Hooper asked, “What did you do, Harry? You did something they want to hold you for. How did you know about the attack, really? Because you were absolutely right.” As the baskets turned to bonfires, staff threw precautionary dashes of water. Hooper smiled at the scene. “Remember being kids the first time we were here? The fireworks, the fireflies? Lord, we had fun. I always wondered why the Japanese didn’t kick you out. Now I wonder why they won’t let you go. Got a cigarette?” Harry tapped out a couple and gave one to Hooper, who spit loose tobacco toward the fire and gazed at the flames. “Remember, you once bet me five dollars you could get a fish in and out of a sake bottle without breaking the glass, then you switched the fish with an eel. In and out, slick as butter. The high cost of education, you said.” He pulled Harry close enough to whisper. “I used that trick the whole summer. Made fifty dollars. Thought my old man would have a stroke.”

In and out like an eel in a bottle? Not a bad trick, Harry thought. He wished he could do it now.

“I’ll miss you, Harry,” Hooper said.

“See you, Hoop.”

Which wasn’t likely, both men knew.

Hooper went back to the delicate task of incinerating papers in a closed room, but he got inspired before Harry cleared the door. “The reason they want you is that you screwed them, didn’t you? Somehow you screwed them.”

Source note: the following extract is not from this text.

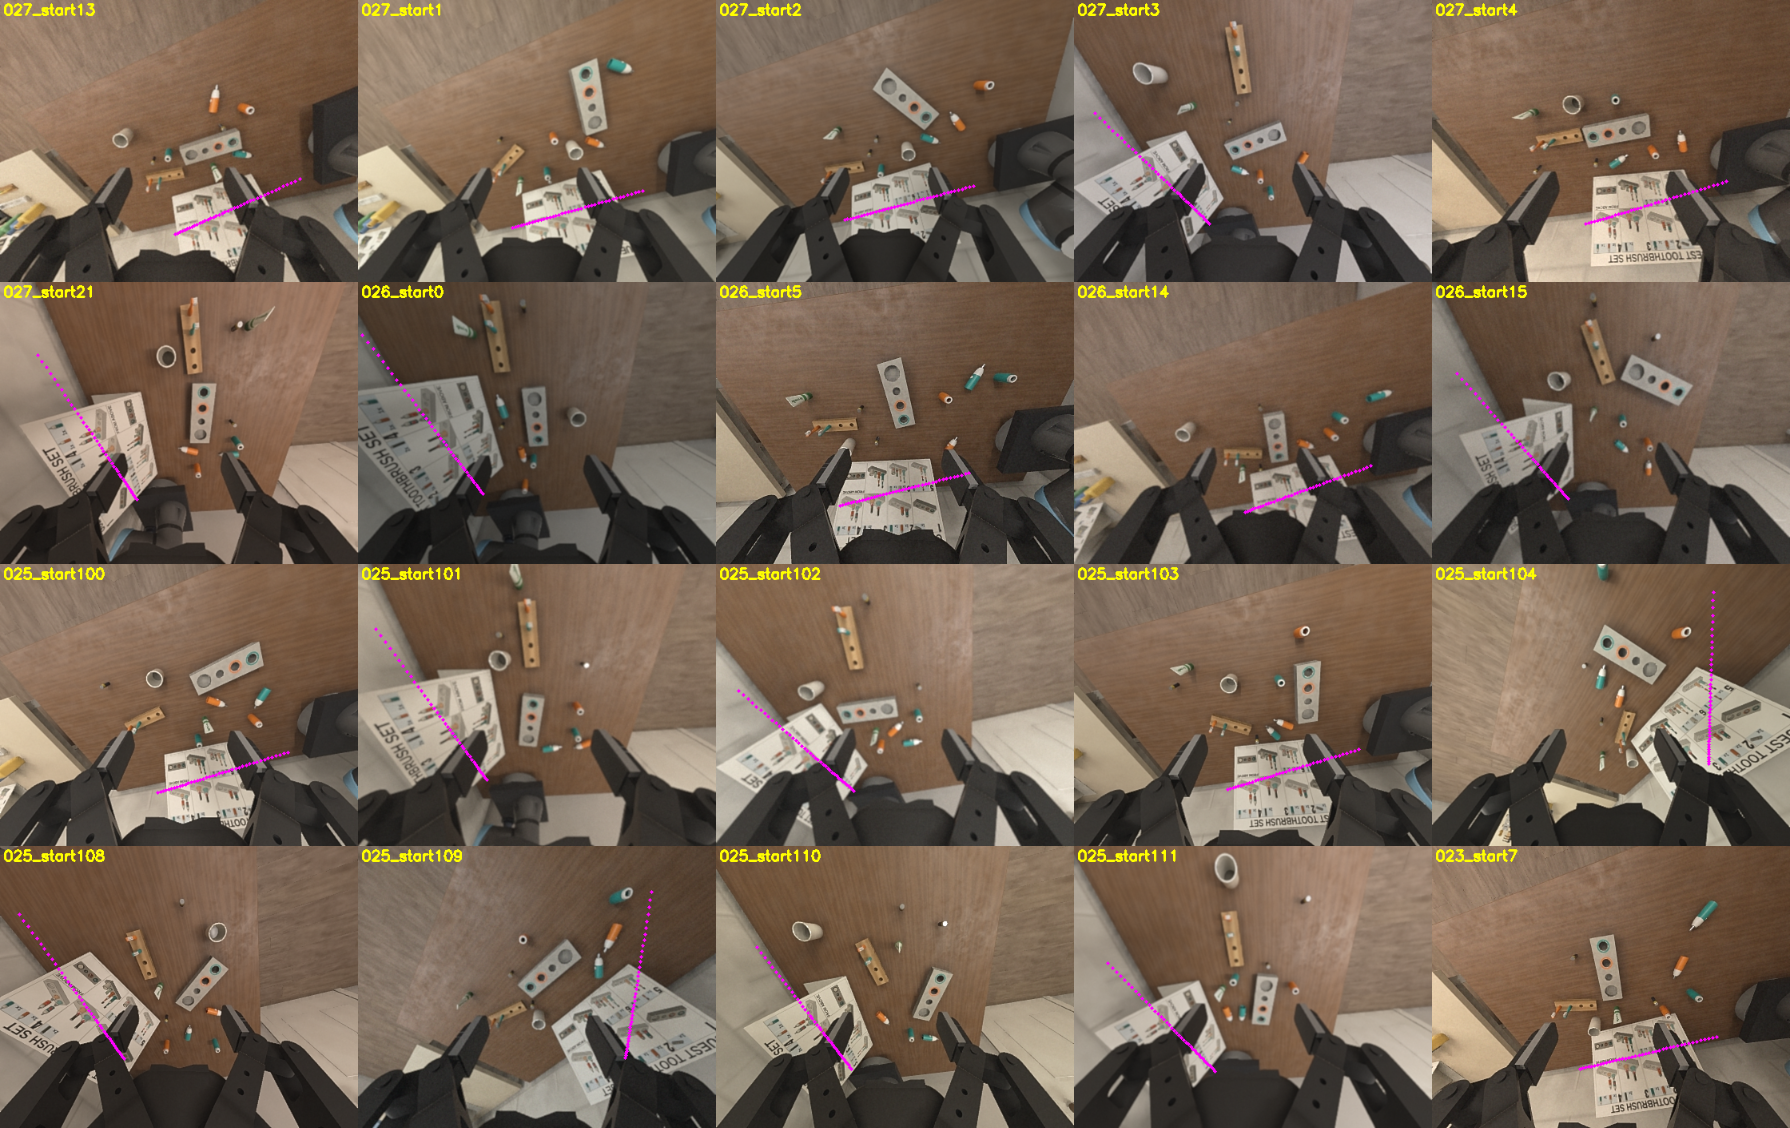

HARRY GATHERED MICHIKO at the café, and they walked back toward the car, a stylish couple on a sunny day, ignoring the constant bombardment of military music from loudspeakers.

“So, I’m set,” he said. “They figure one month, two at the most, and they’ll ship us home on the President Cleveland. They’ll put me in steerage, but I’ll start a card game and make a fortune. Serve them right. What about you? I’ll get back here as soon as I can, but you’ll want to do something in the meantime.”

“During the war?”

“That’s right.”

“Don’t you think it will be over soon?”

“I wouldn’t bet on it.”

She edged infinitesimally closer, tantamount to touching. “I’ll wait.”

“But what will you do?”

“That is inconsequential. I’ll be here.”

They walked for a while.

“Okay.”

The street was like Park Avenue, with plane trees and canopies and people with little dogs, so Harry was unprepared for a fracas as the American manager of First National City was hustled out of his apartment house and into a car full of military police in plainclothes. He waved and shouted, “Hey, Harry, stand me a drink now?” The attention of the Kempeitai turned to Harry. Of the different arms of the law a person could be seized by, the Kempeitai were the worst. The officer in charge had a face that was creased down the middle with the sides slightly mismatched.

“Identity papers? American? We’re taking in all Americans.”

“You may want to radio in my name.”

“Why would I bother?”

“You may.”

The officer pressed Harry against the marble facing of the building. He riffled through Harry’s papers, then again, and took them to the radio operator in the car. It wasn’t the big punch you saw coming that hurt you, Harry thought, but the little punch you didn’t see. The officer returned and nodded toward the sound of the loudspeaker.